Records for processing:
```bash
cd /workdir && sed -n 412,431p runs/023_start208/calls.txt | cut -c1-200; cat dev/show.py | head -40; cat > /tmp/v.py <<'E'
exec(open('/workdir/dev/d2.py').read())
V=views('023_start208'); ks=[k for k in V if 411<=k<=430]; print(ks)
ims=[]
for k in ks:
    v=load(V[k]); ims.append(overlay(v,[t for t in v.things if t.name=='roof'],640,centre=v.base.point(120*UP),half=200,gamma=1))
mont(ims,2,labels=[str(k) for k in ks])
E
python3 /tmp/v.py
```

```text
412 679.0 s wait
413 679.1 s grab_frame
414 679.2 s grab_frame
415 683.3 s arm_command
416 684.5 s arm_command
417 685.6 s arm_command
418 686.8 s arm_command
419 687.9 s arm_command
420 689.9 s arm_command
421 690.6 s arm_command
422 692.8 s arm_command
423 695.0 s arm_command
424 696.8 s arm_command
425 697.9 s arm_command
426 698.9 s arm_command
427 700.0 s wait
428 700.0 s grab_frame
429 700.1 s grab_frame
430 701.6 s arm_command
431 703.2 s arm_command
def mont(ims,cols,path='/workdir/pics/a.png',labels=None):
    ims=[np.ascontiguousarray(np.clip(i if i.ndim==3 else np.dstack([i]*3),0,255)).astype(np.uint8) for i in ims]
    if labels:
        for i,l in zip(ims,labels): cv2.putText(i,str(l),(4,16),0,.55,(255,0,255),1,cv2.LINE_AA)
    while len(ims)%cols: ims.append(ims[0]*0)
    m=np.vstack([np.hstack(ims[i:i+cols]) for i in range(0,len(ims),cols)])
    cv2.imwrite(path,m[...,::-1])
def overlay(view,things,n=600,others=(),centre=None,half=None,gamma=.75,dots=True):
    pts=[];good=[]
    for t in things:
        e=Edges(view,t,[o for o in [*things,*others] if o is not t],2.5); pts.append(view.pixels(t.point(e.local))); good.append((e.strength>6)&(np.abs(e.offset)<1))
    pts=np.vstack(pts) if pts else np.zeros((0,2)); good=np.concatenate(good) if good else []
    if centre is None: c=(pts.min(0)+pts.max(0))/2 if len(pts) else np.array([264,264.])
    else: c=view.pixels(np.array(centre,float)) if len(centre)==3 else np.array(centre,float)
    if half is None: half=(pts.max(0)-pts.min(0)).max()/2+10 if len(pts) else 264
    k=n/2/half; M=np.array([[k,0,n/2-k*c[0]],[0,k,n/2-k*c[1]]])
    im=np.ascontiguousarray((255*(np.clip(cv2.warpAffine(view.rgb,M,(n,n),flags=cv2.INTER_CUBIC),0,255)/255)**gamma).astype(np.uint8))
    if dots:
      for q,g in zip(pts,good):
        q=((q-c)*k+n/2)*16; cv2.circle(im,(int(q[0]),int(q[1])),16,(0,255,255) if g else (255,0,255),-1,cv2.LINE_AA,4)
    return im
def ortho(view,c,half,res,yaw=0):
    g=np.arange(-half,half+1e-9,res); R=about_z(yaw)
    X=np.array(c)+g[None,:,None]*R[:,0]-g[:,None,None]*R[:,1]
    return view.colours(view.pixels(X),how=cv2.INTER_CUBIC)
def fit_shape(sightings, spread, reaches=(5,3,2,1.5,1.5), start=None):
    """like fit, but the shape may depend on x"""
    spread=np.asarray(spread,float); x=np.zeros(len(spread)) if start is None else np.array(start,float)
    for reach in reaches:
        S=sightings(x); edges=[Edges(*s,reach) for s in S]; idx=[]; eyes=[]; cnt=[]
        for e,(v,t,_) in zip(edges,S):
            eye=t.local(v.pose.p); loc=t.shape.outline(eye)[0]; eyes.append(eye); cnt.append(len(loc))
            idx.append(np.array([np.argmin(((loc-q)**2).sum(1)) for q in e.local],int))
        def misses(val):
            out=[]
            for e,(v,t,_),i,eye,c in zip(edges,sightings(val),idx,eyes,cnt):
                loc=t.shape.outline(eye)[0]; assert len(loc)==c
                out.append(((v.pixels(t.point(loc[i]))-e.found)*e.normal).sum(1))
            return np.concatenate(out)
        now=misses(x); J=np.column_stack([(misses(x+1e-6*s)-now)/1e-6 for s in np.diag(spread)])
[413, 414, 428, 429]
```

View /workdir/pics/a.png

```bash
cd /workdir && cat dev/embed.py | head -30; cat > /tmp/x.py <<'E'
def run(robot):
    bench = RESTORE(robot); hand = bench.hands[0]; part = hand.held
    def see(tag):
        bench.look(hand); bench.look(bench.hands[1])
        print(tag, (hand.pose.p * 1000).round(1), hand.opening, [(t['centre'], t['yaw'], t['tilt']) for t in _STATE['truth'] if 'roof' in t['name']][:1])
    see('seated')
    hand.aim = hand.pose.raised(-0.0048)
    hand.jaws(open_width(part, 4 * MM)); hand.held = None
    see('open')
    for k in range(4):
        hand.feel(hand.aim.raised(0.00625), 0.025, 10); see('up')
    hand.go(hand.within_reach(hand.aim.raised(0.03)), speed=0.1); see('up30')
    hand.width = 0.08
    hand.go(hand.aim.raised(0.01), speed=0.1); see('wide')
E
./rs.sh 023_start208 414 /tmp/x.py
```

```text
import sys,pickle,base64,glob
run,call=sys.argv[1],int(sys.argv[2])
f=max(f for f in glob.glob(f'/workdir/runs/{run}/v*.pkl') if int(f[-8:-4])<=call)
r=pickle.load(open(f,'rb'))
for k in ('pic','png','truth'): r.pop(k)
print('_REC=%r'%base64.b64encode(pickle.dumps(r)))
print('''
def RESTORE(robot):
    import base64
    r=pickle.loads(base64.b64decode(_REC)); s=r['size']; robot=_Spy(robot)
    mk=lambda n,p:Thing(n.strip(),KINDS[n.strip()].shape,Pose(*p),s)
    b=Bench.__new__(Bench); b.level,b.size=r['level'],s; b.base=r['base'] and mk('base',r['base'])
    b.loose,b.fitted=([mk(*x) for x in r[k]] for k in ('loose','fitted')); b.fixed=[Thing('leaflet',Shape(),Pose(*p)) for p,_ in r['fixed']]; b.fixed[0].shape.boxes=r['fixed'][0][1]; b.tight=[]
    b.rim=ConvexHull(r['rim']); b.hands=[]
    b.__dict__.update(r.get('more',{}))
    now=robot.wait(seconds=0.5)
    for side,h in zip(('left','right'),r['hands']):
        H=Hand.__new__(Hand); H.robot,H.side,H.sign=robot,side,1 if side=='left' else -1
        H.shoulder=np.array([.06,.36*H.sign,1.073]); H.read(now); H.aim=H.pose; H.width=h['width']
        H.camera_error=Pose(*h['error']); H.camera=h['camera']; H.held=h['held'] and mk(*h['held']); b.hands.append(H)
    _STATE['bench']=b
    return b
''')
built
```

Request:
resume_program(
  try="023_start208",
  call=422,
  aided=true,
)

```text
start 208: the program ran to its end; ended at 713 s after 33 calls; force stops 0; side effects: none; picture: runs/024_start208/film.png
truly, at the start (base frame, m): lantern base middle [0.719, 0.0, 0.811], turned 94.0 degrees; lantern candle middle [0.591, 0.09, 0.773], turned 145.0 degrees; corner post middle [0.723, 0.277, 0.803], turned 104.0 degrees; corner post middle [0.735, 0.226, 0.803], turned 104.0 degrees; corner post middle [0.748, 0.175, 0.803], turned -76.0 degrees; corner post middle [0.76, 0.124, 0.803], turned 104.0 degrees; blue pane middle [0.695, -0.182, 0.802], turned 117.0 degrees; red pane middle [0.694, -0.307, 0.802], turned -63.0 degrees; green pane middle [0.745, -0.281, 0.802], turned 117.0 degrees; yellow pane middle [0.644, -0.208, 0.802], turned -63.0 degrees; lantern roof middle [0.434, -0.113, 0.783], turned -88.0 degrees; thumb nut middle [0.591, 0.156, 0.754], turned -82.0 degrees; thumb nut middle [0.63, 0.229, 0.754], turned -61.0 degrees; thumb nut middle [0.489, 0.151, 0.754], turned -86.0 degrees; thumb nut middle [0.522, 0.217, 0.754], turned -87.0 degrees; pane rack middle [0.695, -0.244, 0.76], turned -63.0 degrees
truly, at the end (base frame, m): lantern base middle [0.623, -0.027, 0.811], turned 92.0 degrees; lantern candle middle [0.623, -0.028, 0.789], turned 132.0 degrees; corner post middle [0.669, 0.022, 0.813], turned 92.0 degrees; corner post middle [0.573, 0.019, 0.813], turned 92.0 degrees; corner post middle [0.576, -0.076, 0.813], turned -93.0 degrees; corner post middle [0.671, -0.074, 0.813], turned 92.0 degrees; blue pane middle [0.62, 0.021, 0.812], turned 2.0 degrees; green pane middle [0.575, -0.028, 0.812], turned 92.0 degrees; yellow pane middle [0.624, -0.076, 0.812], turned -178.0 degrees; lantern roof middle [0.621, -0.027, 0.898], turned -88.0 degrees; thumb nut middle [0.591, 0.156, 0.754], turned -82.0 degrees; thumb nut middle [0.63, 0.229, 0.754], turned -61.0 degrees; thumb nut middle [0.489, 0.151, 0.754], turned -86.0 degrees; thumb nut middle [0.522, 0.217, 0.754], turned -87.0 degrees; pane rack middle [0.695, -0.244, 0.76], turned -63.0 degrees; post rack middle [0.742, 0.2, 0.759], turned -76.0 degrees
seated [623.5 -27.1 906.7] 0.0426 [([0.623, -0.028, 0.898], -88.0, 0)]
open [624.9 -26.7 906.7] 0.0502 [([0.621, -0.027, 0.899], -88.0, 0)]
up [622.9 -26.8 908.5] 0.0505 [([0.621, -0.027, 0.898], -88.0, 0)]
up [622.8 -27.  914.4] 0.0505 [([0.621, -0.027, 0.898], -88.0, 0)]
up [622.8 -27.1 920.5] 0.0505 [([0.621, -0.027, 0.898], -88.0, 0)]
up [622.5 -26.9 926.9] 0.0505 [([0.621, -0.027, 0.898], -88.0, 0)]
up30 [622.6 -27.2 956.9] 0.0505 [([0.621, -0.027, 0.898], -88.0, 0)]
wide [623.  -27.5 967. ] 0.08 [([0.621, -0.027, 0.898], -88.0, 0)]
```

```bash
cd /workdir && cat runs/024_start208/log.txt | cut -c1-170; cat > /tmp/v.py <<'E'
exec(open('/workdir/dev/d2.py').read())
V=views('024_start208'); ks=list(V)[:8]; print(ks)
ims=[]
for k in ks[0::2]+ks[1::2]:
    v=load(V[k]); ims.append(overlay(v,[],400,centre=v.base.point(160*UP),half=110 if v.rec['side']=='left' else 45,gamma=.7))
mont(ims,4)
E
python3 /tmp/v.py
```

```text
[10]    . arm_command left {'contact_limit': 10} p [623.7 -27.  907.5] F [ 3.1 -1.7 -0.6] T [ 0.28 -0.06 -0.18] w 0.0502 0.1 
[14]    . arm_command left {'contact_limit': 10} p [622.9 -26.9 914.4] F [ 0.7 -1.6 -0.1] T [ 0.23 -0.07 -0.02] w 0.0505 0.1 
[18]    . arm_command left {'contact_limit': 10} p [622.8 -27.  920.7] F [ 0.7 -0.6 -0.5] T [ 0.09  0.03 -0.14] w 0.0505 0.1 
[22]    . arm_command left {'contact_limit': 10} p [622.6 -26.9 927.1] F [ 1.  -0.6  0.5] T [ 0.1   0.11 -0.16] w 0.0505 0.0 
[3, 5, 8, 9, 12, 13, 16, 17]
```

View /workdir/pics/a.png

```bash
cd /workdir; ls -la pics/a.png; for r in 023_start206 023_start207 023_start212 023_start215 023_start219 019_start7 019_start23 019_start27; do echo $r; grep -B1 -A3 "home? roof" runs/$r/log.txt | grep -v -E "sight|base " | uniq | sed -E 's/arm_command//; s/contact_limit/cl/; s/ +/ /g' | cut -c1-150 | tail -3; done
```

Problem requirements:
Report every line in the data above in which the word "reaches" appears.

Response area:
def fit_shape(sightings, spread, reaches=(5,3,2,1.5,1.5), start=None):
    for reach in reaches:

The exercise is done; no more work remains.